= Proteases (medical and related uses) =

Proteases (also sometimes referred to as proteolytic enzymes or peptidases) are in use, or have been proposed or tried, for a number of purposes related to medicine or surgery. Some preparations involving protease have undergone successful clinical trials and have regulatory authorization; and some further ones have shown apparently useful effects in experimental medical studies. Proteases have also been used by proponents of alternative therapies, or identified in materials of traditional or folk medicine. A serine protease of human origin, activated protein C, was produced in recombinant form and marketed as Drotrecogin alfa (also known as Xigris (TM)) and licensed for intensive-care treatment of severe sepsis. It was voluntarily withdrawn by the manufacturer in 2011 after being shown to be ineffective.

Some of these uses rely directly on the proteolytic activity: others rely on observations of anti-inflammatory activity.

==Medical and surgical applications==

===Treatment of blood clots in ischemic stroke===

Tissue plasminogen activator (TPA) is a serine protease occurring in animals including humans. Human-identical TPA (produced industrially by genetically recombinant microorganisms) has an established medical use in the treatment of ischemic stroke: by its proteolytic activity it enables the action of another enzyme (plasmin), which breaks down the protein (fibrin) of blood clots.

Venombin A from snake venom were used in stokes to deplete fibrinogen by forming very weak clots that can be easily dissolved. Available evidence does not support any benefit in such usage.

===Wound debridement===

Debridement involves the removal of dead or damaged tissue from wounds
in order to assist healing. Much of the debris to be removed is proteinaceous, and proteolytic enzymes have been applied to this purpose.

Papain is a protease obtained from the latex of the fruit of the papaya tree. It has been used (without regulation) for wound debridement for many years, but in the US in 2008 it was brought under regulation by the U.S. Food and Drug Administration and removed from sale for this purpose, following reports of adverse effects. On the other hand, recent research has been exploring new ways of administering papain for wound debridement.

Papain as well as other proteases, including bromelain, collagenase, trypsin and thermolysin, have also been tried or used according to other reports on the use of proteases for debridement of wounds and burns without damaging healthy tissue.

Maggot therapy for wound debridement is a traditional therapy which was in recent years approved by the FDA. It has been identified that the maggots produce proteolytic enzymes which take part in the debridement process.
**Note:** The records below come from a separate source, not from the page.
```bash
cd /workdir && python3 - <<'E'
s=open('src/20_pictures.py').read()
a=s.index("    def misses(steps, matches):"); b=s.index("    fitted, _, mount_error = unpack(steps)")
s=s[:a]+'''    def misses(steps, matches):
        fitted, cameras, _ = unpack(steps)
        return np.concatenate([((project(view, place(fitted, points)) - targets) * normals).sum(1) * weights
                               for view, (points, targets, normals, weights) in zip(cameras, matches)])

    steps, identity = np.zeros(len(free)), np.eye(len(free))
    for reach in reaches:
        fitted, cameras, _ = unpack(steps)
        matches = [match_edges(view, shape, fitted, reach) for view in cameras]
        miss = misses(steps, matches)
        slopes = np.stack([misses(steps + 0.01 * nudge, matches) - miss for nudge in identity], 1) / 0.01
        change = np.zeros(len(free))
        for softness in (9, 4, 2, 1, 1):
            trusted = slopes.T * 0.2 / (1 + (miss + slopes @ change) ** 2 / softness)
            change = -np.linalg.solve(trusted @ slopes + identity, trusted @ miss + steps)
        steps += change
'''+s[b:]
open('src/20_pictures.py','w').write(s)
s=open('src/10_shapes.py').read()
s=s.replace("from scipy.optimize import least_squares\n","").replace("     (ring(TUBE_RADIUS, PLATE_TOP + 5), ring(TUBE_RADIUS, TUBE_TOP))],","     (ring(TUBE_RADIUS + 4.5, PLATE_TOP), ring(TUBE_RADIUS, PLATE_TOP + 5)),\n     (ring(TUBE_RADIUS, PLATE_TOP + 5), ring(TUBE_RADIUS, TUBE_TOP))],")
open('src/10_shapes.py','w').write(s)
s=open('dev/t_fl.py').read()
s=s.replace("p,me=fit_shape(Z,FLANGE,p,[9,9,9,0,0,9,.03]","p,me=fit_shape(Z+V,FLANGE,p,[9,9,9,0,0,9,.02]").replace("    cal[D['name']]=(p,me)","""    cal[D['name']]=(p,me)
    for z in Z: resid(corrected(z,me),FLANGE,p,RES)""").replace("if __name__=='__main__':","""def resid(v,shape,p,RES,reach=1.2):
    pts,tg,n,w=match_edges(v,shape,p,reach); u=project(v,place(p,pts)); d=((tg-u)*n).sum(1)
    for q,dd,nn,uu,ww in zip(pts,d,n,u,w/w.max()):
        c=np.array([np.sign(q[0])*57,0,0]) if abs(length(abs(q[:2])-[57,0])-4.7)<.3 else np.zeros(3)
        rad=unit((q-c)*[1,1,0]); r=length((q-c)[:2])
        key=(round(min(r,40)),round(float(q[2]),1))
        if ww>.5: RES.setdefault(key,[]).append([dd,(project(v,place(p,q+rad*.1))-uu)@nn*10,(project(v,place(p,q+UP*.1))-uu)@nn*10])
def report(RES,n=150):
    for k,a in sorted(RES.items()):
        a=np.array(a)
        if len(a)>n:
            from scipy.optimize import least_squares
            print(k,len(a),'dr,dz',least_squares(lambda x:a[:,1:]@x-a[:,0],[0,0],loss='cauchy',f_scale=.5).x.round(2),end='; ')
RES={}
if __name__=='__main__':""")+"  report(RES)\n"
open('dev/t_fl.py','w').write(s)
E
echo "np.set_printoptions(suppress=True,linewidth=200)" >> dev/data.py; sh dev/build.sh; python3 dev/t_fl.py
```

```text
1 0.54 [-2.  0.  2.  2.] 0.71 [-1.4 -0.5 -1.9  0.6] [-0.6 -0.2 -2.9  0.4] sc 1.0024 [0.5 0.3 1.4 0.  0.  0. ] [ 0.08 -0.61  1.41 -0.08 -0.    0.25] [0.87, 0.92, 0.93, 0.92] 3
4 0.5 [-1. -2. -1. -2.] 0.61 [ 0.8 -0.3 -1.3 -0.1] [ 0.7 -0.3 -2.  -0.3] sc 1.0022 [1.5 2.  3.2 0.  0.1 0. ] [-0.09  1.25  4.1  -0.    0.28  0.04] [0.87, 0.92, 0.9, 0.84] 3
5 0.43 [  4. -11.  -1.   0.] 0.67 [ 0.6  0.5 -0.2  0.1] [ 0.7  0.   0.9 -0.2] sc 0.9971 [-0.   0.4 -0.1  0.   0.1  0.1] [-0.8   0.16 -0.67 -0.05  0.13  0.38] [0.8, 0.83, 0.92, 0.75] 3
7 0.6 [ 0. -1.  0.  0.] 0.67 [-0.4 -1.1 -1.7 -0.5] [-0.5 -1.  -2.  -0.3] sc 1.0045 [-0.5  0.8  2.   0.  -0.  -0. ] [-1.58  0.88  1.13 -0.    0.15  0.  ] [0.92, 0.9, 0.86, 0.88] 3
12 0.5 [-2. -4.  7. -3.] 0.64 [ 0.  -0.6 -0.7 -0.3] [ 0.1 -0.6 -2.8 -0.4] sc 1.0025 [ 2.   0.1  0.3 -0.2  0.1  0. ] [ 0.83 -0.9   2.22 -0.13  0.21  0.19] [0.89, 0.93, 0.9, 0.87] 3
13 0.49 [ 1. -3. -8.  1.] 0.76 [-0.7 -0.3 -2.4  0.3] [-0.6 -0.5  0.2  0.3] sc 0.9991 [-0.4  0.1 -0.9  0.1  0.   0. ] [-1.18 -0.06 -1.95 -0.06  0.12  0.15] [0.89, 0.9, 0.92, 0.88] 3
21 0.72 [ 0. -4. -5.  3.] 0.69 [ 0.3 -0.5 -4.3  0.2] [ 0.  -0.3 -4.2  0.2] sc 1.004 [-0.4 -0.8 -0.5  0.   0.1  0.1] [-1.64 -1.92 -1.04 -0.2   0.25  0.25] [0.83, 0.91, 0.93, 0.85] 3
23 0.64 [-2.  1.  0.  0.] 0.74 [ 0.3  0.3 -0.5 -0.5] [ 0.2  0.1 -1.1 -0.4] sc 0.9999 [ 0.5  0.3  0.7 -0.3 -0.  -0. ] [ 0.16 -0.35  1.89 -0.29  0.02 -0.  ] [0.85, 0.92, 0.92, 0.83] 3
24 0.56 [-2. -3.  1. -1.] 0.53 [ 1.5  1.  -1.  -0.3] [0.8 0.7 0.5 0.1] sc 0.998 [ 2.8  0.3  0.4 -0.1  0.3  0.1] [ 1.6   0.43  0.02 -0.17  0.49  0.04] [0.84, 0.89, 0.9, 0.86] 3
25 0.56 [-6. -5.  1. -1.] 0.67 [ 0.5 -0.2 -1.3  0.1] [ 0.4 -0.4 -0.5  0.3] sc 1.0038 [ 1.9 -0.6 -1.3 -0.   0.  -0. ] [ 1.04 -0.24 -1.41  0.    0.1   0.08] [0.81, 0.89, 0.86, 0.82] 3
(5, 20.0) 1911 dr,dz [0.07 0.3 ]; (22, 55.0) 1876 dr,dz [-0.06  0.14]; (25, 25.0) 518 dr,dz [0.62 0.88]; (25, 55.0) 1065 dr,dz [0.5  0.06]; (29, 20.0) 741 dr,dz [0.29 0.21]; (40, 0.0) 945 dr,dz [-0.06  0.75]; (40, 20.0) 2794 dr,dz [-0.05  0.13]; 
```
===Applications of proteases auxiliary to antibiotic therapy===

Some pathogenic bacteria produce biofilms or exudates containing protein, which in some degree help the bacteria adhere to host tissue, or in some degree physically shield the bacteria or hinder the penetration of substances such as antibiotics administered with the intent that they contact the bacteria. Accordingly, proteolytic enzymes have been tried in conjunction with antibiotics. Thus, it has been reported that Serratia sp. E-15 protease (also known as serratiopeptidase; ) was effective for eradicating infection caused by biofilm-forming bacteria in an experimental animal model (which involved carrying out experimental limb surgery on rats, at the same time experimentally introducing Staphylococcus infection). The authors considered that "The antibiofilm property of the enzyme may enhance antibiotic efficacy in the treatment of staphylococcal infections."

The same enzyme, when used concomitantly with an antibiotic, was also reported to increase antibiotic concentration at a target site.

===Applications of protease for enzyme therapy===

Protease is also capable of medical applications. It is one of the enzymes in Sollpura (Liprotamase), a pancreatic enzyme replacement therapy (PERT). It assists in the breakdown of proteins into amino acids and polypeptides.

==Applications of protease based on anti-inflammatory activity==

Bromelain is a protease usually obtained from pineapple stem tissue, which has been medically used for its anti-inflammatory effects (see Bromelain - medical uses).

Serratia E-15 protease (also known as serratiopeptidase or serrapeptidase) is another protease that has been proposed as an anti-inflammatory agent. Anti-inflammatory effects of this protease have been reported again more recently, and the material has come into some use in alternative or complementary medicine. On the other hand, it does not appear that there are positive clinical trial results for this material of a kind that would be needed to gain regulatory approval for controlled pharmaceutical uses.